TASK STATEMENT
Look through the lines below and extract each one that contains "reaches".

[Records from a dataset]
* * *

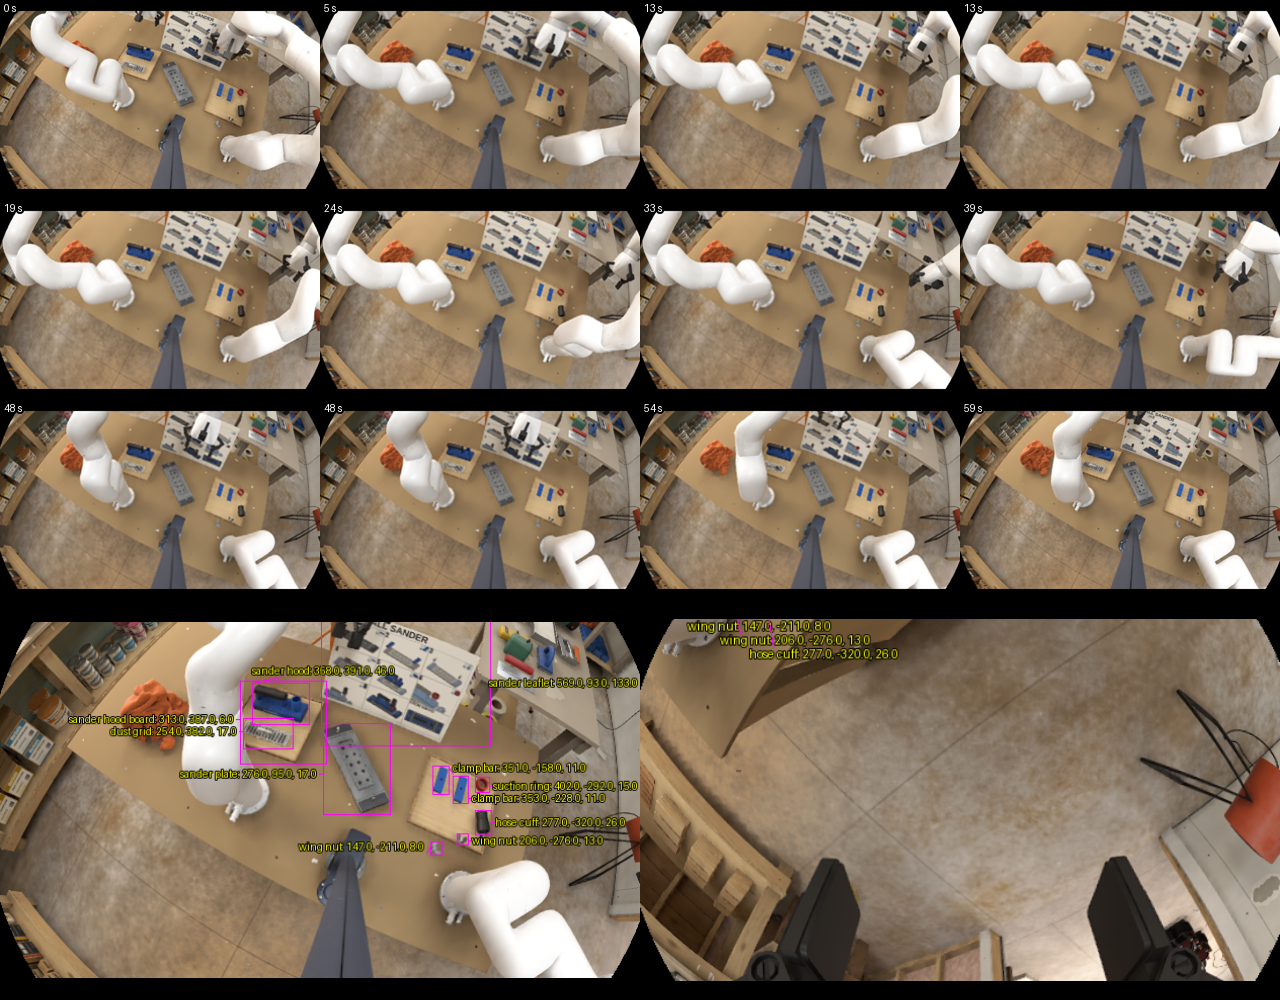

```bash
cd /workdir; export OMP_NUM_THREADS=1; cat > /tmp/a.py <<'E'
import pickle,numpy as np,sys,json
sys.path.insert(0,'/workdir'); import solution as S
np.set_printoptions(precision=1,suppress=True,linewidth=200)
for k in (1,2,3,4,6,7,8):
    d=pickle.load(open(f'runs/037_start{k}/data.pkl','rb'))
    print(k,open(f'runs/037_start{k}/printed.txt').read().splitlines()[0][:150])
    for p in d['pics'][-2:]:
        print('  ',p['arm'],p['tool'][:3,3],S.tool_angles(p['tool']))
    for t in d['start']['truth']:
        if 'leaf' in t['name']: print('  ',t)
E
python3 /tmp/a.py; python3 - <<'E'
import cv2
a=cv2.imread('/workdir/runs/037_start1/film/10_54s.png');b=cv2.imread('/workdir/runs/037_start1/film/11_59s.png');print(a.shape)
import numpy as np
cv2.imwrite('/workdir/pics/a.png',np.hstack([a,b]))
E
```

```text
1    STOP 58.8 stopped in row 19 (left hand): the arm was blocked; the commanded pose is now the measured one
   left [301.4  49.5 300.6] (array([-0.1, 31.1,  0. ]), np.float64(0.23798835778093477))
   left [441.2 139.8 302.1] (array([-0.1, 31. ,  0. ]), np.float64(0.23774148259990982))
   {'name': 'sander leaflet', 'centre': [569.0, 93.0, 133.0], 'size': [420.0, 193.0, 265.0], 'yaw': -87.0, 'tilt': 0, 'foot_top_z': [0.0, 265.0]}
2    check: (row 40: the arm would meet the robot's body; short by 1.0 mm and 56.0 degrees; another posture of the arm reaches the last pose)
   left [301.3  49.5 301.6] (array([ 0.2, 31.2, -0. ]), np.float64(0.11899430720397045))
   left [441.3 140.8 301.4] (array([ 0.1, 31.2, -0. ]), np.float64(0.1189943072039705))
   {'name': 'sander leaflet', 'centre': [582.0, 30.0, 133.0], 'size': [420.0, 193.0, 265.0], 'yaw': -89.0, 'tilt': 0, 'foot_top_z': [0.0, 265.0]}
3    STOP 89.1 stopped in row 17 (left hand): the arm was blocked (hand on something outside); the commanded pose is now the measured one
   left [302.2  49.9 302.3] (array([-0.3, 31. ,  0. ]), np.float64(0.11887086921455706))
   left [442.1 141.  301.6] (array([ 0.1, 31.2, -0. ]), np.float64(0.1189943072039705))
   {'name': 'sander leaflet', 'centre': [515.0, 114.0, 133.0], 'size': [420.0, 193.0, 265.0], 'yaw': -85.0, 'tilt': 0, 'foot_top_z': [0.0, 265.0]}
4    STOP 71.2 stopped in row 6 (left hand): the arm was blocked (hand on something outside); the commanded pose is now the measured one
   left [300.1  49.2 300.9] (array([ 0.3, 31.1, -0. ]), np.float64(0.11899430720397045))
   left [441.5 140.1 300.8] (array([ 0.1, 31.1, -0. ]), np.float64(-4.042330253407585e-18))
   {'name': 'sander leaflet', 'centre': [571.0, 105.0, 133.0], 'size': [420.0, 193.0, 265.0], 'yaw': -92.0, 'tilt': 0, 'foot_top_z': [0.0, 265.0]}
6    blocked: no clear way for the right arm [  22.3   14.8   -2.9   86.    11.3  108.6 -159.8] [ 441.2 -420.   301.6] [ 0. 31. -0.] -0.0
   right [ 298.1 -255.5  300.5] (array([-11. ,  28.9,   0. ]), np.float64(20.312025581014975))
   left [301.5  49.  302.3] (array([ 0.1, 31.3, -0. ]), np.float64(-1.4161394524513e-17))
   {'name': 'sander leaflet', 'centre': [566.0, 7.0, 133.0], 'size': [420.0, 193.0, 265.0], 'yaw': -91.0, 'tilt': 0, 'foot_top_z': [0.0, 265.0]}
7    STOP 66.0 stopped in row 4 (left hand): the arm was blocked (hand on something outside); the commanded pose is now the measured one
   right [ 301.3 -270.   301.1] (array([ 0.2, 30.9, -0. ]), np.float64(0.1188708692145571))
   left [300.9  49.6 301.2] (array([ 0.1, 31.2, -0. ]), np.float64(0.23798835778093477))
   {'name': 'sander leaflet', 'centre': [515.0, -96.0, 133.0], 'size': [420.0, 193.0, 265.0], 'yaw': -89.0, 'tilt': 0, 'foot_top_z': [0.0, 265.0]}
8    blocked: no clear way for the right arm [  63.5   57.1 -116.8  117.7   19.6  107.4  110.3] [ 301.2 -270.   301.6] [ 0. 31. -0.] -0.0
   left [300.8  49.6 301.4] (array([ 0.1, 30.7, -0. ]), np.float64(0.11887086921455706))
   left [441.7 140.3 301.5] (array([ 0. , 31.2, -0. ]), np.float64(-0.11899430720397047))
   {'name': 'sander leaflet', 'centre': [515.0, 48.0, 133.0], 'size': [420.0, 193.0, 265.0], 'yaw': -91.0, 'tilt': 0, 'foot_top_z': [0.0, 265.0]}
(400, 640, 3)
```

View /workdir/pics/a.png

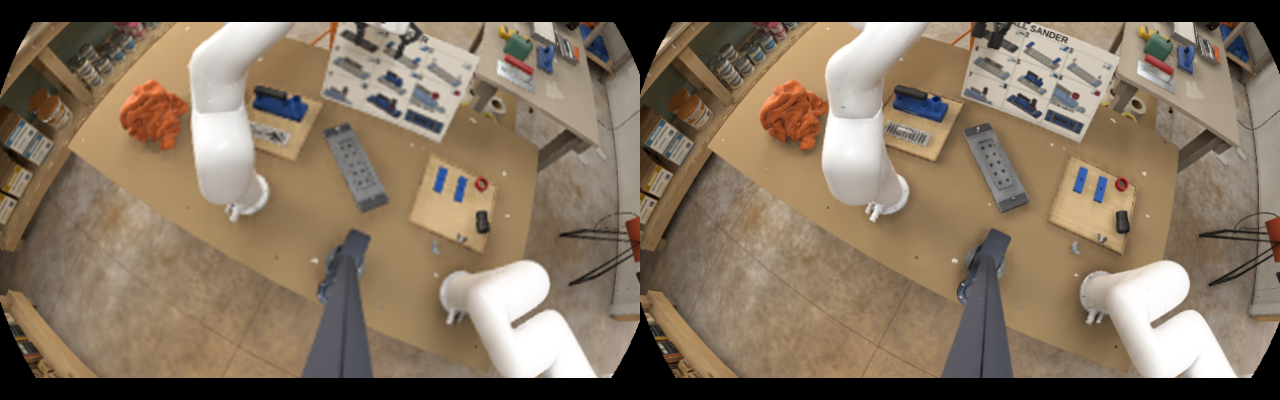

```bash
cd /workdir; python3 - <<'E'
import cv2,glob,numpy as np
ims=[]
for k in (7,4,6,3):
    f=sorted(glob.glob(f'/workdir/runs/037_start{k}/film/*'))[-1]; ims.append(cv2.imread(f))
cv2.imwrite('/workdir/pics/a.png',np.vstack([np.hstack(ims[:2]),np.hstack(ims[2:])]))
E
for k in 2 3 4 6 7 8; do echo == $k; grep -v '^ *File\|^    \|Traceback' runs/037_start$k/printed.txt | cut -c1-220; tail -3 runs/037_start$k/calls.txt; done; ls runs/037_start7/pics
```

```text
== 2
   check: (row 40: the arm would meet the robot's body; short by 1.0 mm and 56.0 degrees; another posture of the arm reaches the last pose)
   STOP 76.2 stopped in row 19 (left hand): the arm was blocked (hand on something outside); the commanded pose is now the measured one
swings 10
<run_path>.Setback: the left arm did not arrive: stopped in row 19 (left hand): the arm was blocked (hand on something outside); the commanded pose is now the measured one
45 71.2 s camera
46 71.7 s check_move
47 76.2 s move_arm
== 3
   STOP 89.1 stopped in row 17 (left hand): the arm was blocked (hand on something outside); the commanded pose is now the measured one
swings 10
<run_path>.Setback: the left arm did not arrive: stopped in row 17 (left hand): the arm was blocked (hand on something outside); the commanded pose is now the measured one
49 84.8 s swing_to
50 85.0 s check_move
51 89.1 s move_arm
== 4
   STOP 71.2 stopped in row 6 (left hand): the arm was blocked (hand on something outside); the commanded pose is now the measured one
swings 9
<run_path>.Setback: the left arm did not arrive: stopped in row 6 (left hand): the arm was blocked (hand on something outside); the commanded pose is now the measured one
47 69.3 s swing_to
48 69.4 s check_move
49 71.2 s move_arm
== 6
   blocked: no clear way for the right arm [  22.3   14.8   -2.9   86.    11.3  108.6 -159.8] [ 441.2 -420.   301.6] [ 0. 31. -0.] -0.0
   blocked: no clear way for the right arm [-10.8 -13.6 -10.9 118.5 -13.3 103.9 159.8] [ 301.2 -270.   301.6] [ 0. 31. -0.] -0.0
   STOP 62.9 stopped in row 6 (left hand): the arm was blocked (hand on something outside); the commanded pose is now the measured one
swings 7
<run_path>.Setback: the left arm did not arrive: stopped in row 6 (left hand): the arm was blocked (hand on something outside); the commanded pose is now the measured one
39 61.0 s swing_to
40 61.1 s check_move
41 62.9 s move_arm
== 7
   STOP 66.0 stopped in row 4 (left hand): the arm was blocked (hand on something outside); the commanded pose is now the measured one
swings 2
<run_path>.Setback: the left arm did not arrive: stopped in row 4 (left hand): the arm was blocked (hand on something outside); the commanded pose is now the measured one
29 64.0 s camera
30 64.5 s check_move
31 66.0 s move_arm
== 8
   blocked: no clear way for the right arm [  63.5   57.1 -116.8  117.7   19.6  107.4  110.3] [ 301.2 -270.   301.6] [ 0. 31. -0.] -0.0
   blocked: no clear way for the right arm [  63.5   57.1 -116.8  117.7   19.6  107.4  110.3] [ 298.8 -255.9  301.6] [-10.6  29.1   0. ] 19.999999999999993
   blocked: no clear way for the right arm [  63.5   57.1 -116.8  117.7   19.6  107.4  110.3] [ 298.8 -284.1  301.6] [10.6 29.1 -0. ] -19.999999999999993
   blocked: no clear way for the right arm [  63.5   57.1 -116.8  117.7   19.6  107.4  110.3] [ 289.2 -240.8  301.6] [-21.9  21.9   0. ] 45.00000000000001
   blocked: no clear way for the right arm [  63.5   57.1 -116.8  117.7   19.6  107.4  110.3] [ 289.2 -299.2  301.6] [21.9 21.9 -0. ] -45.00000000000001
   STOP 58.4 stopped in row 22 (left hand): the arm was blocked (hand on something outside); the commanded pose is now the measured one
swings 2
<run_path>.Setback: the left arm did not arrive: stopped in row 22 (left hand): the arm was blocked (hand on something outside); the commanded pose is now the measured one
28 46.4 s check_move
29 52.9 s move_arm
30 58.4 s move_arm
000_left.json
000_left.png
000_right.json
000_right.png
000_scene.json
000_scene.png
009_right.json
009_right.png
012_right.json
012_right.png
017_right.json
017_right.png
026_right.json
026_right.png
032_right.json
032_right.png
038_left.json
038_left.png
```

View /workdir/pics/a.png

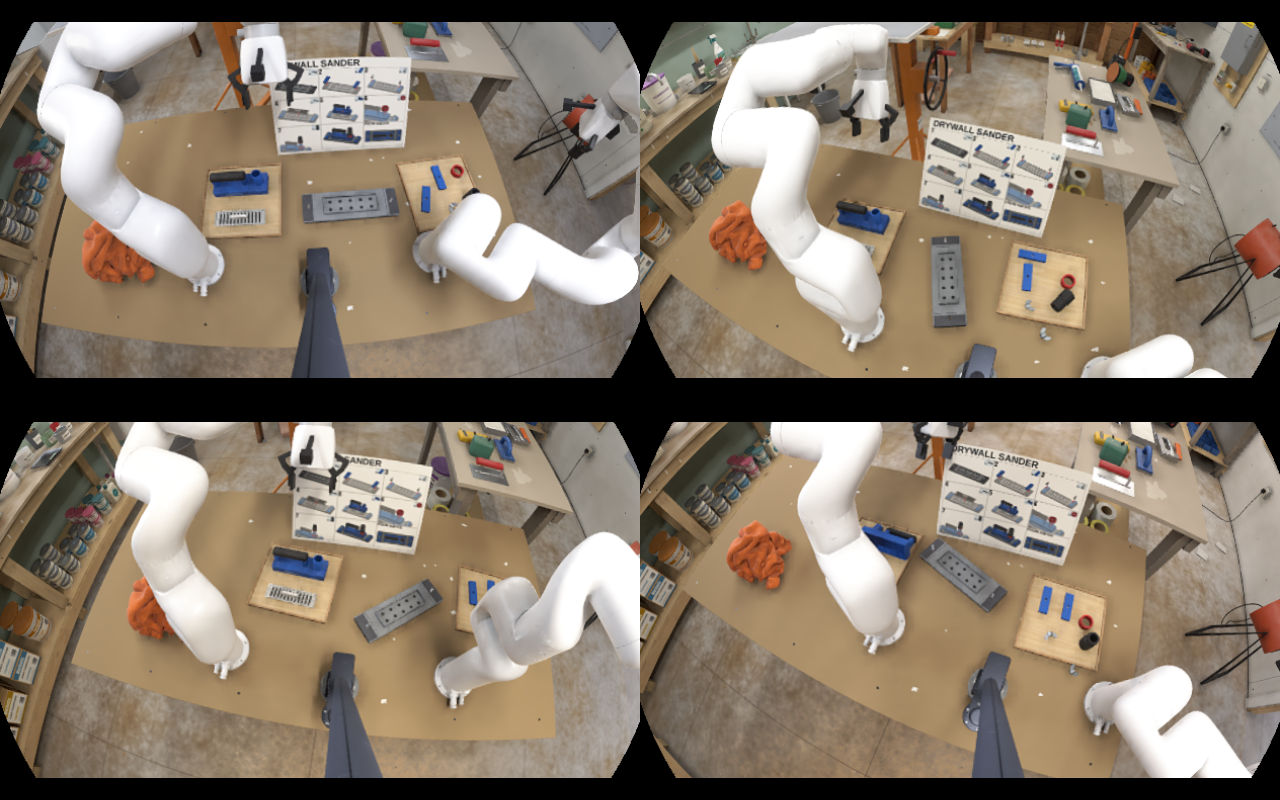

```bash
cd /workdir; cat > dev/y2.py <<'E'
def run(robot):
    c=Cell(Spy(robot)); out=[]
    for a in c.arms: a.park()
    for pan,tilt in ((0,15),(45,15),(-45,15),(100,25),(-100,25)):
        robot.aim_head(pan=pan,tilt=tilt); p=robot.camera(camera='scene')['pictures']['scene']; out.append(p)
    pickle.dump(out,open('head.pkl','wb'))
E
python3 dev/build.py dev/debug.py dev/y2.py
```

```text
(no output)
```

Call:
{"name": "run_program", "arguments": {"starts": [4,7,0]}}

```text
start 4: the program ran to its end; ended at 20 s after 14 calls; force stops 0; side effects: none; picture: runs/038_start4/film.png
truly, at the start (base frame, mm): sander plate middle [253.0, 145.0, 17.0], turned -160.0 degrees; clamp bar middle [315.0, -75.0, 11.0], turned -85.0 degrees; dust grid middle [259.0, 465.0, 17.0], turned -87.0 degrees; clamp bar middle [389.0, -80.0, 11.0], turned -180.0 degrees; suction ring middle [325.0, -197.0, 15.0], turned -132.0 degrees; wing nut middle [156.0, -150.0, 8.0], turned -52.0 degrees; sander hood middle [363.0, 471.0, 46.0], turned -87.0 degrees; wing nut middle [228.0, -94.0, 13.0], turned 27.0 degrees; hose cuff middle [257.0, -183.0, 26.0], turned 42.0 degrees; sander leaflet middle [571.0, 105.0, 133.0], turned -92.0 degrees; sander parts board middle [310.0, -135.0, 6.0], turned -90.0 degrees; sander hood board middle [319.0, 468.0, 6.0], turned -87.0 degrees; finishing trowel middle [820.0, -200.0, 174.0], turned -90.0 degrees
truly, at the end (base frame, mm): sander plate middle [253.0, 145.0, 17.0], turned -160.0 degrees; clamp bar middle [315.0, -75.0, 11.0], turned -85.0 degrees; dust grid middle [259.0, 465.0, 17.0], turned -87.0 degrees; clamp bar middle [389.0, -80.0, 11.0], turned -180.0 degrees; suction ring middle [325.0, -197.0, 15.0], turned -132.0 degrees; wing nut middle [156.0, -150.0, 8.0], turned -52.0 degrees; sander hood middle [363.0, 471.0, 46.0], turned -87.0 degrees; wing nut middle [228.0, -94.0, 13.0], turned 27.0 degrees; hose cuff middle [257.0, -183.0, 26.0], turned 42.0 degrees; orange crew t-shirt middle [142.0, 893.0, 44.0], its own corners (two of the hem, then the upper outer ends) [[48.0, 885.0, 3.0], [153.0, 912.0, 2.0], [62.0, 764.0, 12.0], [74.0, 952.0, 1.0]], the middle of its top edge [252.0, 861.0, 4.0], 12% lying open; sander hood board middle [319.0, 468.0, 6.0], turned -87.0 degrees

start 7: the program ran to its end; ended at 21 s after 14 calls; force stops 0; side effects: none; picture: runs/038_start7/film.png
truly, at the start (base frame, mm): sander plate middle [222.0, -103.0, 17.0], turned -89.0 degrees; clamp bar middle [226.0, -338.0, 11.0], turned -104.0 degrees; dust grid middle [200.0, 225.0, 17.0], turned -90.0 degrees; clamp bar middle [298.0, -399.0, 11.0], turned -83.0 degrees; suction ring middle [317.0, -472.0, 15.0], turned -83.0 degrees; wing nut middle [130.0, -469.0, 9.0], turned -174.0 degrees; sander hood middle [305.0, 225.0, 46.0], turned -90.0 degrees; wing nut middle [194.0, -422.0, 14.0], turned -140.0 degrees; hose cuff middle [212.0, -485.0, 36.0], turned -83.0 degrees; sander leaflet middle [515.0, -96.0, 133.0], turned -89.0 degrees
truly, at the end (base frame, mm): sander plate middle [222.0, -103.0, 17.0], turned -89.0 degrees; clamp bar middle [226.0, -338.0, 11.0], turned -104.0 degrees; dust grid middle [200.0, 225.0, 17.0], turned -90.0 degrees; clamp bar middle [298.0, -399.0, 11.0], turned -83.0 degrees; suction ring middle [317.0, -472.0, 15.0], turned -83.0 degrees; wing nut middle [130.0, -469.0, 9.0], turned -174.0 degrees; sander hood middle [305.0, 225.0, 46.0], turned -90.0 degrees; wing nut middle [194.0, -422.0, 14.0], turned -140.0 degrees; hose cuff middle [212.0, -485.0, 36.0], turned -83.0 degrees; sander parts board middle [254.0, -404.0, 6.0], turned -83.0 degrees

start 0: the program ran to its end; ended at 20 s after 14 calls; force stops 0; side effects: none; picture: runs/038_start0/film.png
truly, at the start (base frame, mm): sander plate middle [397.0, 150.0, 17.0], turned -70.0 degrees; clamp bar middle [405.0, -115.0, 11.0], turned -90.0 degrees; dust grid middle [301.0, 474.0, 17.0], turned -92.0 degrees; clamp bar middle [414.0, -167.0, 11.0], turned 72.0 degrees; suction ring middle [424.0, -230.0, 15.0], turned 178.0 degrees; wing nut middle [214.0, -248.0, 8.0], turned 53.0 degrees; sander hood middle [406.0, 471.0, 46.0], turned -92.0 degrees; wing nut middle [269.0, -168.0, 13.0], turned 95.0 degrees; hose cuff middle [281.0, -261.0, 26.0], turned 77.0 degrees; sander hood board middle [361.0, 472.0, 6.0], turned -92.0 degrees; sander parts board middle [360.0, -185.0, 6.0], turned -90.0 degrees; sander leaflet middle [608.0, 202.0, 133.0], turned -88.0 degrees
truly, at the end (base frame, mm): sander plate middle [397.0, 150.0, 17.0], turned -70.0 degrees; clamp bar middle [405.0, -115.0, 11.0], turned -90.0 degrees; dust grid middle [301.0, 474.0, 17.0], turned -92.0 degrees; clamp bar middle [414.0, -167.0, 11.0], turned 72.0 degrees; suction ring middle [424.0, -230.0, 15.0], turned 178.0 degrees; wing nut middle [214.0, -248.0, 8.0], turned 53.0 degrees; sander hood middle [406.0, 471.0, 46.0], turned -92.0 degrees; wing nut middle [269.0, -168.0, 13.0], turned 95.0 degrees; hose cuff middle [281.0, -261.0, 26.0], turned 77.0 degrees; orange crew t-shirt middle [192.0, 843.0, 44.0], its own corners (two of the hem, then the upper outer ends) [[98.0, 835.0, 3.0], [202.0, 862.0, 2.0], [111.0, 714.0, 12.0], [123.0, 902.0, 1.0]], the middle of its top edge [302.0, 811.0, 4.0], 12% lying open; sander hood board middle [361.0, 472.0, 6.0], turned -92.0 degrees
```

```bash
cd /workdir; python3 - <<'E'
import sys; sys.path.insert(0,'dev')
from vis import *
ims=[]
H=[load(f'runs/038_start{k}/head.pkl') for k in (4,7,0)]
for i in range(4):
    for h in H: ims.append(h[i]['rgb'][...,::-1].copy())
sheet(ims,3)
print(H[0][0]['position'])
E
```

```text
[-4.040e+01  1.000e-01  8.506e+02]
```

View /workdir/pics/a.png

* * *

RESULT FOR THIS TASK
2    check: (row 40: the arm would meet the robot's body; short by 1.0 mm and 56.0 degrees; another posture of the arm reaches the last pose)
   check: (row 40: the arm would meet the robot's body; short by 1.0 mm and 56.0 degrees; another posture of the arm reaches the last pose)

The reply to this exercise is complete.